Spring beans are singletons by default. A single bean instance is shared across ALL threads. If your bean has mutable instance fields, you have a race condition waiting to happen in production.

Race Condition in a Spring Bean — Classic Bug Java
// ❌ DANGEROUS: Singleton bean with mutable state
@Service // This bean is shared across ALL threads!
public class OrderCounter {
    private int count = 0; // MUTABLE INSTANCE FIELD — race condition!

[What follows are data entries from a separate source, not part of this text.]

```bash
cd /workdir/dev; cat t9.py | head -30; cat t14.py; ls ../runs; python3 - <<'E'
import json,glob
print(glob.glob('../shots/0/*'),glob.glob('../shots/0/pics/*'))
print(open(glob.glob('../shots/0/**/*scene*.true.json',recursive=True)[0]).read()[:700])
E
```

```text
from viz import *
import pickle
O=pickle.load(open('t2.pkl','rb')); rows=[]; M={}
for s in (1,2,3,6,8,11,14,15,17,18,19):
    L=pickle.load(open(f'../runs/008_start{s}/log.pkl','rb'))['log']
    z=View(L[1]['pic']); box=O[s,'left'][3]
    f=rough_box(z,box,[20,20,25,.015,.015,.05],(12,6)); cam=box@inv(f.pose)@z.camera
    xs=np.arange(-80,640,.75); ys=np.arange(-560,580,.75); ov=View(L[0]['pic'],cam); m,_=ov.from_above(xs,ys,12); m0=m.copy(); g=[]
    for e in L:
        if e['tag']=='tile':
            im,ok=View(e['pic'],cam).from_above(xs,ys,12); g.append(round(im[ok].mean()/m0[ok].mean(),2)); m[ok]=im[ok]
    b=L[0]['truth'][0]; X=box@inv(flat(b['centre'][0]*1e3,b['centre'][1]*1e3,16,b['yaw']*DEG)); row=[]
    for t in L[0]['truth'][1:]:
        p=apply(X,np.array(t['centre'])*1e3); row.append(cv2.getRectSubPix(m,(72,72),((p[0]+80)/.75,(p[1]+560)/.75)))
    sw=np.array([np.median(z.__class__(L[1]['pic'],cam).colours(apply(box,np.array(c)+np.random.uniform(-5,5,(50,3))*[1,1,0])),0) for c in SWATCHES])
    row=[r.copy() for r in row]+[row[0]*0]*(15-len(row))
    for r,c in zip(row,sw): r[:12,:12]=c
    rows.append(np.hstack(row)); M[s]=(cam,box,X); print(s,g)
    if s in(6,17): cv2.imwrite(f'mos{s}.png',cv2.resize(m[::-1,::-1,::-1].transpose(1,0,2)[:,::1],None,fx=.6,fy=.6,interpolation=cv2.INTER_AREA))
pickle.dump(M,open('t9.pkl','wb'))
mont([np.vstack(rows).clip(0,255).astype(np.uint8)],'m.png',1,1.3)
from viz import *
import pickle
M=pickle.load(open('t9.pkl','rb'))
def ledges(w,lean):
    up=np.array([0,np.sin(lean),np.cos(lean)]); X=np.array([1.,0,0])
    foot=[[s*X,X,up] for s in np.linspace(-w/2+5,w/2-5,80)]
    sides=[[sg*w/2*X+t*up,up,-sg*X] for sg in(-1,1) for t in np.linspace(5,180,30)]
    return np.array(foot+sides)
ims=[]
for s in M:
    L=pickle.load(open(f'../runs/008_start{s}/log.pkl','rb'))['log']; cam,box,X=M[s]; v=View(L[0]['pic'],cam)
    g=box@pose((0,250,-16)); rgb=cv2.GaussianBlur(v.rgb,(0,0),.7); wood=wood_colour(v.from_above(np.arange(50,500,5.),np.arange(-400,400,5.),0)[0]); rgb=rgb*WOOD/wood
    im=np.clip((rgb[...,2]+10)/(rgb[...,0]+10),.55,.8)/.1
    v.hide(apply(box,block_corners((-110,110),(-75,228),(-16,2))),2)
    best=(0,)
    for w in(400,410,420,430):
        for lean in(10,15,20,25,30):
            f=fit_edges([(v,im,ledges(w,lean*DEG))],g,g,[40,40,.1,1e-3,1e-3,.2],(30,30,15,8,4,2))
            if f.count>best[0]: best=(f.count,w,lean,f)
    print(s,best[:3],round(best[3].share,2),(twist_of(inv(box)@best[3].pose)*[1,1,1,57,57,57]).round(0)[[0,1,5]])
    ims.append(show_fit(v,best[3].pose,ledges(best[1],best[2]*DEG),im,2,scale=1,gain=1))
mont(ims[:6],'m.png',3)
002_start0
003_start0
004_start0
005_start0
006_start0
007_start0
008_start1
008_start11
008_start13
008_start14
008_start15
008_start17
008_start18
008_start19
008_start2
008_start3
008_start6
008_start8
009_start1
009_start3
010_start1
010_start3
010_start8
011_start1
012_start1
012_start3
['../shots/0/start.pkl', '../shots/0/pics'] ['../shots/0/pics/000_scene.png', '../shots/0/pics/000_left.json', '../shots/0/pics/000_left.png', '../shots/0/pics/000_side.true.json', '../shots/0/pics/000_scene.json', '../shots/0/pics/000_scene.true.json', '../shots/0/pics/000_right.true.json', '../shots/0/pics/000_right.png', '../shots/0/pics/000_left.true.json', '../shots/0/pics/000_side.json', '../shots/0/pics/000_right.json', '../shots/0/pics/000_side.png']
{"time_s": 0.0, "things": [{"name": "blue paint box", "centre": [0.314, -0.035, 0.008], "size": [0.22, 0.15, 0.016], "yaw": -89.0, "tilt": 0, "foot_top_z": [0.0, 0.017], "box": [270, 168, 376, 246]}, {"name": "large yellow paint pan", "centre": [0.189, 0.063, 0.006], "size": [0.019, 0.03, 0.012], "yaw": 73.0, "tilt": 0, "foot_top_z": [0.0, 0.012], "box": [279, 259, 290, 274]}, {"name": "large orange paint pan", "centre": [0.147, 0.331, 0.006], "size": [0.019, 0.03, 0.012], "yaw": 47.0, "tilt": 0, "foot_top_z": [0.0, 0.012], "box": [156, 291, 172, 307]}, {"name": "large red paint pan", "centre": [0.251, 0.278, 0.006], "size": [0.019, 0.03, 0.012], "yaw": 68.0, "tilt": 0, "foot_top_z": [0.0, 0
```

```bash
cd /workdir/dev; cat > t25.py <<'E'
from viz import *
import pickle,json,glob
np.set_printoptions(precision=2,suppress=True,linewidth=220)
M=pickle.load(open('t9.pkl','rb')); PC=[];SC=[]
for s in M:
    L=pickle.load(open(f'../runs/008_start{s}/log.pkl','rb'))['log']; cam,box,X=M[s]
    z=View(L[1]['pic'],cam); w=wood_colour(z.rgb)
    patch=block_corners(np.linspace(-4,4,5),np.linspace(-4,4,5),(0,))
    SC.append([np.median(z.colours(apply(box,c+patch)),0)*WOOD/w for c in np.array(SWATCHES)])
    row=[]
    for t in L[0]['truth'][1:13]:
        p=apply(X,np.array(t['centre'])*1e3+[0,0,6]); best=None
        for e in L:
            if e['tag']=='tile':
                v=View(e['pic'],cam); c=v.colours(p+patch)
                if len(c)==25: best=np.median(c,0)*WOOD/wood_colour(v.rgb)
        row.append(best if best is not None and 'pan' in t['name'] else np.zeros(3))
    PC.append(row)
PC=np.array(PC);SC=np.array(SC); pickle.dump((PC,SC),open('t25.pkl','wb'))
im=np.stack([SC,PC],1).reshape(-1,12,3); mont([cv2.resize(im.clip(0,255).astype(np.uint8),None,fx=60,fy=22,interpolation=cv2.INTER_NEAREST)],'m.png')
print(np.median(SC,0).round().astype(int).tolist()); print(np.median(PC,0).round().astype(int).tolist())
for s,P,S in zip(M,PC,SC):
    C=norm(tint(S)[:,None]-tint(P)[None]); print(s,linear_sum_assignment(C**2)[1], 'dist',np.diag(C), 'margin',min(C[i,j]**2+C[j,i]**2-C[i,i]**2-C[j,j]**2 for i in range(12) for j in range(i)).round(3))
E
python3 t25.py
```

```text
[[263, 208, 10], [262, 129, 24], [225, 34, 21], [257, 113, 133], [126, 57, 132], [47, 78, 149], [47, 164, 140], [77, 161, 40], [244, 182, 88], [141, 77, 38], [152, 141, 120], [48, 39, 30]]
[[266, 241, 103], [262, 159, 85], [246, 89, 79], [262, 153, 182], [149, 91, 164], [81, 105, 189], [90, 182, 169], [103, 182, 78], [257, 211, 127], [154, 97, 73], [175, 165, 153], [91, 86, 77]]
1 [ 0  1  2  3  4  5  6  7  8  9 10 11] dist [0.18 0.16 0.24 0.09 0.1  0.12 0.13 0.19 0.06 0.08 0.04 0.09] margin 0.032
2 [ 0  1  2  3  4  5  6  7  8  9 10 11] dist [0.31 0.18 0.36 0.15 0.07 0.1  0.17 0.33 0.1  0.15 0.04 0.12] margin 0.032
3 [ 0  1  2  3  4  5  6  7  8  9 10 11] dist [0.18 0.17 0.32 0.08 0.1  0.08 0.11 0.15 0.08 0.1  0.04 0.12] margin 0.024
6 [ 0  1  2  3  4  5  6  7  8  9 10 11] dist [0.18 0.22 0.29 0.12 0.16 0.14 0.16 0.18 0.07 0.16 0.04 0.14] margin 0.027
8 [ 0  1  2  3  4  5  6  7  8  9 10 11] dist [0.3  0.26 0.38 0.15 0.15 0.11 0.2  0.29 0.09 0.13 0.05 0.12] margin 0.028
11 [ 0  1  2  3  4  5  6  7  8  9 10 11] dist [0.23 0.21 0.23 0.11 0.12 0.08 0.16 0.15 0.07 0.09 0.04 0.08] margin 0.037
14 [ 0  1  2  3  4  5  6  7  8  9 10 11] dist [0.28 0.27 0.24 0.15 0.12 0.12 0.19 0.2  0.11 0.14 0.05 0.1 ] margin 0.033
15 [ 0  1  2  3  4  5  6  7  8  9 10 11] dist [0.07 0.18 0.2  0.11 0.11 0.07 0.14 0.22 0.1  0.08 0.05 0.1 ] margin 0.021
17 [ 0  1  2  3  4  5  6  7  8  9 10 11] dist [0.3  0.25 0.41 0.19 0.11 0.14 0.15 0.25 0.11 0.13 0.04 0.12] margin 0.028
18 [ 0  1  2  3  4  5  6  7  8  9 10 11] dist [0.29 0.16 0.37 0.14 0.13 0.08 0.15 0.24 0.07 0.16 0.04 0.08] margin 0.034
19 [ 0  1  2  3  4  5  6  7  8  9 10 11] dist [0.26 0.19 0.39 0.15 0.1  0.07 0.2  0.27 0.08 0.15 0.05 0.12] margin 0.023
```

    public void increment() {
        count++; // NOT ATOMIC! count = count + 1 is THREE operations:
                 // 1. Read count
                 // 2. Add 1
                 // 3. Write back
                 // Two threads can read the same value and both write back,
                 // losing an increment. At 1000 req/sec, you lose many counts.
    }

    public int getCount() { return count; }
}

// ✅ FIX 1: Use AtomicInteger — lock-free thread safety
@Service
public class OrderCounter {
    private final AtomicInteger count = new AtomicInteger(0);

    public void increment() {
        count.incrementAndGet(); // Atomic — guaranteed correct
    }

    public int getCount() { return count.get(); }
}

// ✅ FIX 2: Use synchronized (heavier, but sometimes needed)
@Service
public class OrderCounter {
    private int count = 0;

    public synchronized void increment() { count++; } // Only one thread at a time
    public synchronized int getCount() { return count; }
}

// ✅ FIX 3: Stateless design (best for Spring services!)
@Service
public class OrderService {
    // NO instance fields that change — stateless = thread-safe by design
    private final OrderRepository orderRepo; // final, injected, immutable ref

    public OrderDto processOrder(OrderRequest request) {
        // All state is in local variables (stack) — thread-safe!
        Order order = new Order(request);
        return orderRepo.save(order);
    }
}

The Happens-Before Relationship

The Java Memory Model (JMM) guarantees visibility of writes between threads only under specific conditions. Without these guarantees, one thread may read stale data written by another thread — a visibility bug.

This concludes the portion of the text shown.